A Peculiar Situation
The following picture illustrates an interesting asymmetric situation: If the red stone to the right were surrounded on its outside (two dashed blue halos), it still could get help from its friend to the left thanks to the part of the perimeter marked by the arrow, which is red. However, the opposite is not true – the left halo’s (right) perimeter is entirely purple. This situation corresponds to Robert Pauli’s definition^{[2]}, by which you may be able to move the left stone so it touches the right one, but you can’t move the right one far enough to touch the left one - it is blocked by the two enemy stones. My first reaction was that this is ugly, but I now see its beauty in the spirit of Go: Simple rules that can lead to complex situations.
However, the red connection is not secure. If blue makes a move in the dashed position, he can cut. Conversely, if red moves there, she can connect:
If we move the blue halos even further we obtain the following:
The blue sliver means that it is not possible to slide the right stone so that it touches the left one. But it is possible to lift it up and move it, which is all we need for a connection according to our rules.
^{[1]} I think this definition is not quite what it intends to be, since it mistakenly allows to regard a completely enclosed red dango without any eye as alive. Apparently, the recent discussion took another way, but to my view, it's better to still deal with the term "connected" (which should mean having at least one common red point), and then to apply the "white point" life criteria to the entire connected set.
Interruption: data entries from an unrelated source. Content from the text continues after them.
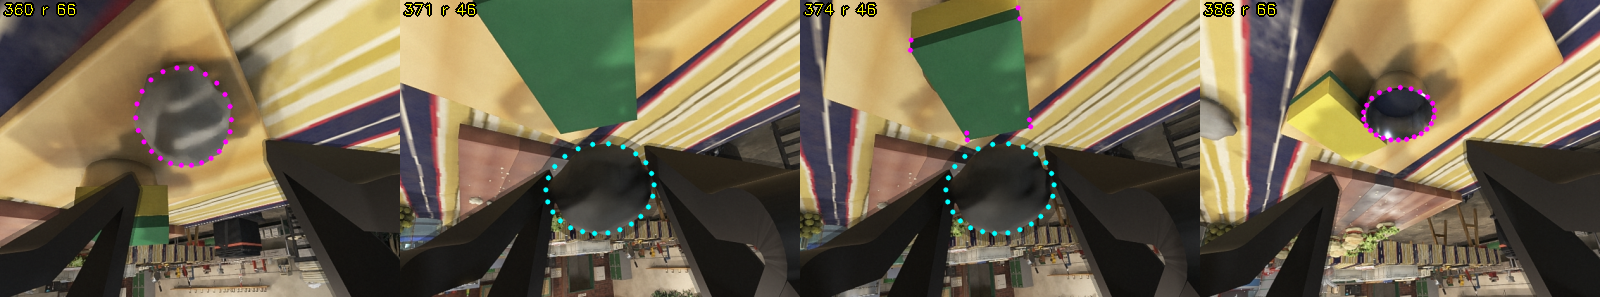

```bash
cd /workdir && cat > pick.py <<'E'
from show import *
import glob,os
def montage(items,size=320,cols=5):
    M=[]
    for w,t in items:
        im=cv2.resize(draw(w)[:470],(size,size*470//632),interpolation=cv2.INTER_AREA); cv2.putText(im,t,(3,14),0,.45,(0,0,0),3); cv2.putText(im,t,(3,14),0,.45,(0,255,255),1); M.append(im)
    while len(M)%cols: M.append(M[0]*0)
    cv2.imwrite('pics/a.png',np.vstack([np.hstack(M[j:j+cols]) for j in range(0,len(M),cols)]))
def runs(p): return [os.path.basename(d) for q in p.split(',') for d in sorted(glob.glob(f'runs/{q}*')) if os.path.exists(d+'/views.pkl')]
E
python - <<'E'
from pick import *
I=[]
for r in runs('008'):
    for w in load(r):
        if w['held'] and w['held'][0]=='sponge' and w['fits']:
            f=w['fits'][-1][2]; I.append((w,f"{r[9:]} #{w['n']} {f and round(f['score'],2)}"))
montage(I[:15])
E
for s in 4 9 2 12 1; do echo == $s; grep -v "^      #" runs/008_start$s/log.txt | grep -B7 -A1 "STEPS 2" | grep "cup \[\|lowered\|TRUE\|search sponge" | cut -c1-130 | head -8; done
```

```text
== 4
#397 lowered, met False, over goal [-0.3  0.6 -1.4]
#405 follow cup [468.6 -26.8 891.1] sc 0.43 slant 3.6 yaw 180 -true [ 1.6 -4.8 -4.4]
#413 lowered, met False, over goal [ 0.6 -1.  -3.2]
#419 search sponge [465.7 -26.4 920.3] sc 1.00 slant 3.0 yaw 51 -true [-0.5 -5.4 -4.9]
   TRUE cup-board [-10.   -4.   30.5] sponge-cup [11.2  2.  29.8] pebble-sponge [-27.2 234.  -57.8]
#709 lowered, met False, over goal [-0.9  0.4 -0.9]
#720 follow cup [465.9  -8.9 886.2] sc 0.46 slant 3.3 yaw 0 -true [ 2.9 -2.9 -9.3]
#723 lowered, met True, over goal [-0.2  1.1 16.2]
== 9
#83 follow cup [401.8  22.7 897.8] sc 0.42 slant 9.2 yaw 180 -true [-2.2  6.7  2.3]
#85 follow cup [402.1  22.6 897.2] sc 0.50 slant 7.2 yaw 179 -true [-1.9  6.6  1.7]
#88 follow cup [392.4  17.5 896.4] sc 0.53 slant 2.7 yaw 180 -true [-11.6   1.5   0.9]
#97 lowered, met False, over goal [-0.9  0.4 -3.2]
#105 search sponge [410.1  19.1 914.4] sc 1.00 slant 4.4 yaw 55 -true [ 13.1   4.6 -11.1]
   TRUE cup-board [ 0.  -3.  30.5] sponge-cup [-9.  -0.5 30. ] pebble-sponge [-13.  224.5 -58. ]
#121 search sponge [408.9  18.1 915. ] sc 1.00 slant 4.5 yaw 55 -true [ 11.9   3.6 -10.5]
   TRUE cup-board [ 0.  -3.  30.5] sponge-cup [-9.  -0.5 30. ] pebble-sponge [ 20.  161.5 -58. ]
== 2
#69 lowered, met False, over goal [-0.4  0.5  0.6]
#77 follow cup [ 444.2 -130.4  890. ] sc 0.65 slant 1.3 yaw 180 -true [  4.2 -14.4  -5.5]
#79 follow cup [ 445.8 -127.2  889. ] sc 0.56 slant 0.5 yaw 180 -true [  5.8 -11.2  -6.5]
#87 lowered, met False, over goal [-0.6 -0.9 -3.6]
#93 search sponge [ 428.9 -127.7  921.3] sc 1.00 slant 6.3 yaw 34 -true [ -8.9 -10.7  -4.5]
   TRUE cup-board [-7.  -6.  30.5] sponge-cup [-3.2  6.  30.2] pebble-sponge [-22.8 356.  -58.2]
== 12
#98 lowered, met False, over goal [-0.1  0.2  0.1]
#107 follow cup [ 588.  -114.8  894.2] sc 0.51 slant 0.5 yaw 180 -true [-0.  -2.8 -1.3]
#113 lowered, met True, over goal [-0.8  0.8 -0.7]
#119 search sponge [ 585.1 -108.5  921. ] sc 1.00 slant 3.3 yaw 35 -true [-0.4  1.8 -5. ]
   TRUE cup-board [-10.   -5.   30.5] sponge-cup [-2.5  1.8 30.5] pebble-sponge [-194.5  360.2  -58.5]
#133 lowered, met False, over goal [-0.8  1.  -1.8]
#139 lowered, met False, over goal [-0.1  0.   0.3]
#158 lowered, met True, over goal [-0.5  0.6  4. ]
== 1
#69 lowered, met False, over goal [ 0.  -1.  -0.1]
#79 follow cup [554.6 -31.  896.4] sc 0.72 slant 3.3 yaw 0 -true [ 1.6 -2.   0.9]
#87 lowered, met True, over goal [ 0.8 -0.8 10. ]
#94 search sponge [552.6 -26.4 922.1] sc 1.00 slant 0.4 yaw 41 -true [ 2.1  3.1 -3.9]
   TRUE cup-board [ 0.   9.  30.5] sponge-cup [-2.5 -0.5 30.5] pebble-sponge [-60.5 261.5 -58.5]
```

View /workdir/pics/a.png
Another issue is if we shouldn't rather talk of being "breathing" here than of being "alive", since the latter already has at least two other meanings. To clearly distinguish between them verbally is supposed to facilitate future discussions of e. g. life/death problems.
[2]
Robert Pauli's definition
- a stone has liberties if repeatedly removing friendly stones with direct liberties eventually removes it
- a stone has direct liberties if there is enough space around it to fit a stone touching it (it's of no matter if putting a stone there is legal)
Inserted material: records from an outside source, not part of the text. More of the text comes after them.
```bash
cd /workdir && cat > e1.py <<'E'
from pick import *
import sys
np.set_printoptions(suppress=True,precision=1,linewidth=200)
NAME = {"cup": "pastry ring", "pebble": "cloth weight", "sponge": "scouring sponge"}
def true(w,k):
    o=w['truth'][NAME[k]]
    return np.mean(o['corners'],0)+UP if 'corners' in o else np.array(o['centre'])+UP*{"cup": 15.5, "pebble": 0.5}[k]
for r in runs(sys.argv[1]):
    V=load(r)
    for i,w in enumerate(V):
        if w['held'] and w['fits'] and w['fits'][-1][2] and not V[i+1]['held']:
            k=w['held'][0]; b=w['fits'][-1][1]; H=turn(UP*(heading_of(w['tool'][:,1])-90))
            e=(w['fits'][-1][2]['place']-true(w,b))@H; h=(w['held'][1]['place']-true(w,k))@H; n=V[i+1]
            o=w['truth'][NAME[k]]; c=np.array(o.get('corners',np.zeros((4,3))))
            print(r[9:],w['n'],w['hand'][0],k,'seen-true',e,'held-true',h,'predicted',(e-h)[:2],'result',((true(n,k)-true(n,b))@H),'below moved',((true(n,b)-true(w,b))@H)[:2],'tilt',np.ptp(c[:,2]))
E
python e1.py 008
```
Note that this does without defining connection!
ilan: This seems to be analogous to the Poisson blob model of percolation, in which one places disks of radius 1 randomly in the plane with "intensity" lambda, that is, on average (in a sense to be made precise), there are lambda disk centers per unit area, and one asks what is the probability of a set of overlapping disks going off to infinity. It turns out that there is a critical value of lambda which is about .35 (for values less than this, there is no set going off to infinity with probability one and there is one for lambda bigger).
The standard percolation model would be disks of radius 1/2 but with centers on the points with integer coordinates which corresponds to an infinite connected group on an infinite go board.
Now, the "Poisson" model is the formalization of the first model by considering disks of radius 1/2, but with centers at finer and finer grids (points with coordinates integers divided by N, with N going to infinity). This would correspond to playing go on a normal (infinite) board, but with stones of radius N/2 placed with centers on any normal intersection. This is relevant for "Euclidean Go", it seems.
One important technical note is that two disks of radius R overlap if and only if doubling their radius means that one disk covers the other disk's center. This observation also seems relevant to Euclidean Go.